Thank God, a Starbucks Barista multi-hyphenate psychic, played by Vanessa Bayer, intervenes with a four way body switch. (And I do appreciate that the sequel acknowledges the inherent body horror of this by playing with some horror movie editing in a light way that shouldn’t be too scary for most kids but definitely would have freaked me out in kindergarten). 

Somehow, Freakier Friday manages to be both funnier and more heartfelt than the original. It made me cry three times and that’s only because I was too busy laughing during every other moment of this film. And there’s plenty of fan service here, all the OG members of Pink Slip are back, Marc Harmon is still the guy you’re glad your mom married, and the kids are still attending Sunset Ridge with Stephen Tobolowsky’s Mr. Bates (who tragically cannot retire due to the school district investing his retirement fund in crypto). 

If there’s one low-hanging fruit criticism of 2003’s Freaky Friday, it’s that it unsurprisingly feels formulaic at times. It’s hard to take a fresh look at a movie that’s been done twice before (and based on a book). And though the mixed family element was a new lens back then, much of it still felt plug and play. Freakier Friday is not that. I’m largely sick of sequels and reboots, but if they make more of them in the vein of this movie, I will gladly see them.
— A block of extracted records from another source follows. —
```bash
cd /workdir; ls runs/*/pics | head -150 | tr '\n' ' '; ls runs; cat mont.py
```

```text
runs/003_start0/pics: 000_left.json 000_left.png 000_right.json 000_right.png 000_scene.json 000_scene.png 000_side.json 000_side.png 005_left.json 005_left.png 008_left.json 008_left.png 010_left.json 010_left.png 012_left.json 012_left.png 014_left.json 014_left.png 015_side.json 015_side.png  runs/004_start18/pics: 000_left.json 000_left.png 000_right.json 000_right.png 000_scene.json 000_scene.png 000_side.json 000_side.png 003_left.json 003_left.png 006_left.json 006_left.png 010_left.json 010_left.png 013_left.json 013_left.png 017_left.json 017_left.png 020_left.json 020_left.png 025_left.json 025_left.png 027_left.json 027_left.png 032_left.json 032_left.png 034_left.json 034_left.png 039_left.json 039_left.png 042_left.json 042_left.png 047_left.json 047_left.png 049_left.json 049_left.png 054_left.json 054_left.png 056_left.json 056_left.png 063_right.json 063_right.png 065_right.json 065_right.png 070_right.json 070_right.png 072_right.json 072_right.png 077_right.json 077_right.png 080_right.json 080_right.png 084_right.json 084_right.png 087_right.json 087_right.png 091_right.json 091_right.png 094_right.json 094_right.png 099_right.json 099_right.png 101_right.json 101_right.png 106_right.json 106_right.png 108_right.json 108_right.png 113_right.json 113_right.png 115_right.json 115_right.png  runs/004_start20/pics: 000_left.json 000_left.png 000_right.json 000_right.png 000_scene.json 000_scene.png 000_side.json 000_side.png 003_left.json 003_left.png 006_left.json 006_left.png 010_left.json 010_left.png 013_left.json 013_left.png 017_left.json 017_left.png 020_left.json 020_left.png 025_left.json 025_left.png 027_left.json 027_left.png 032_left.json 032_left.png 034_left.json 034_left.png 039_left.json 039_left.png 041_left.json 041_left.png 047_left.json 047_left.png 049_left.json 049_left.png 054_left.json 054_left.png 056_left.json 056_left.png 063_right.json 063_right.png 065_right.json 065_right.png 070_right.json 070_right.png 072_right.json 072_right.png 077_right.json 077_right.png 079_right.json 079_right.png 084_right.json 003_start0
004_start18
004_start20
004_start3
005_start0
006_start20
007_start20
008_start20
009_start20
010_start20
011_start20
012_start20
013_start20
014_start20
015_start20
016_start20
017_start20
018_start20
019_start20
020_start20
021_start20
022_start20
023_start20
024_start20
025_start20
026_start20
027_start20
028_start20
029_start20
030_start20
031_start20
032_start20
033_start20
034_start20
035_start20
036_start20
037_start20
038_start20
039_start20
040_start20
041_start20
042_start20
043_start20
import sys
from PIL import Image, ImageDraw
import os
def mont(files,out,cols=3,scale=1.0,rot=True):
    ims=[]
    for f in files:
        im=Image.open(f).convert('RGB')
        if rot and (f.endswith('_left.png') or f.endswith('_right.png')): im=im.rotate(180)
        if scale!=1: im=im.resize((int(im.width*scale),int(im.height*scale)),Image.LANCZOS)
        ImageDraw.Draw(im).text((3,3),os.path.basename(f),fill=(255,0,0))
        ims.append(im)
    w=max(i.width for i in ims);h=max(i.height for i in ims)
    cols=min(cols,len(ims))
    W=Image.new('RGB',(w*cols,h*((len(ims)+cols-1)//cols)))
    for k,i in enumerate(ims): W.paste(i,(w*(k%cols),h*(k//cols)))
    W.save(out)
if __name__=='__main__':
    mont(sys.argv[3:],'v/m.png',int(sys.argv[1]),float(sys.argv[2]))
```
Also, (spoiler warning here) Chad Michael Murray’s character still has a crush on Jamie Lee Curtis’s character, and it’s just as uncomfortable, in the best way possible, as it was in 2003. 

Okay, I wrote this on the notes app of my phone and I’m about to copy/paste, so if you hate this review and it’s multi-clause sentences because I am RUSHING, then go read Variety. Bye!!